Rx := {{1, 0, 0}, {0, Cos[a], Sin[a]}, {0, -Sin[a], Cos[a]}}
Ry := {{Cos[b], 0, -Sin[b]}, {0, 1, 0}, {Sin[b], 0, Cos[b]}}
if we do a rotation about x, followed by a rotation about y, of the vector normal to the xy plane, (0,0,1), we get:
Ry.Rx.{0,0,1} = {-Cos[a] Sin[b], Sin[a], Cos[a] Cos[b]}
which are your A B C values.
i.e.
A = -Cos[a]Sin[b]
B = Sin[a]
C = Cos[a]Cos[b]
From here, it's simple.
a = aSin[B]
so now A = -Cos[aSin[B]]Sin[b]
Cos[aSin[x]] = sqrt(1-x^2)
so:
A = -Sqrt[1-B^2] * Sin[b]
b = aSin[-A/sqrt[1-B^2]]
a = aSin[B] (rotation about x axis)
b = aSin[-A/sqrt[1-B^2]] (rotation about y axis)
So we now have the angles about the x and y axes we need to rotate by.
After this, you just need to shift your plane up or down until it matches the one you already have.
The plane you have at the moment, (after those two rotations) is going to be Ax+By+Cz=0.
the plane you want is Ax+Bx+Cz+D=0. To find out d, we will see where the z axis crosses your plane.
i.e.

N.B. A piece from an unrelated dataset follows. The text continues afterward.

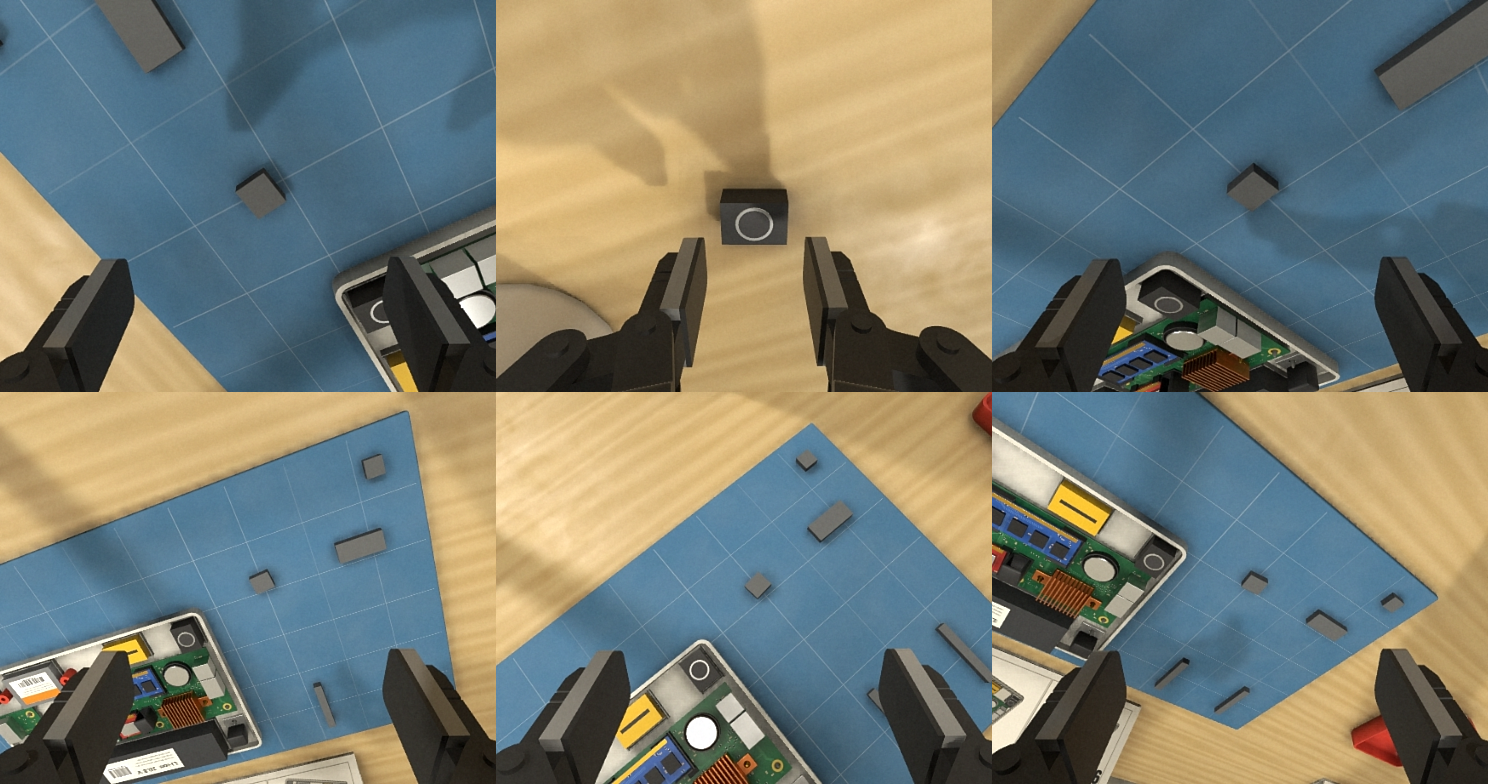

Cz+D=0 -> z = -D/C
So we transform your z in Ax+By+Cz=0 by -D/C to give:
Ax+By+C(z+D/C) = Ax+By+Cz+D=0. Oh would you look at that!
It turns out you don't have to do any extra maths once you have the angles to rotate by!
The two angles will give you A,B, and C. To get D you just copy it from what you had.
Hope that's of some help, I'm not entirely sure how you plan on actually drawing the plane though...
Edited to fix some horrible formatting. hopefully it's better now.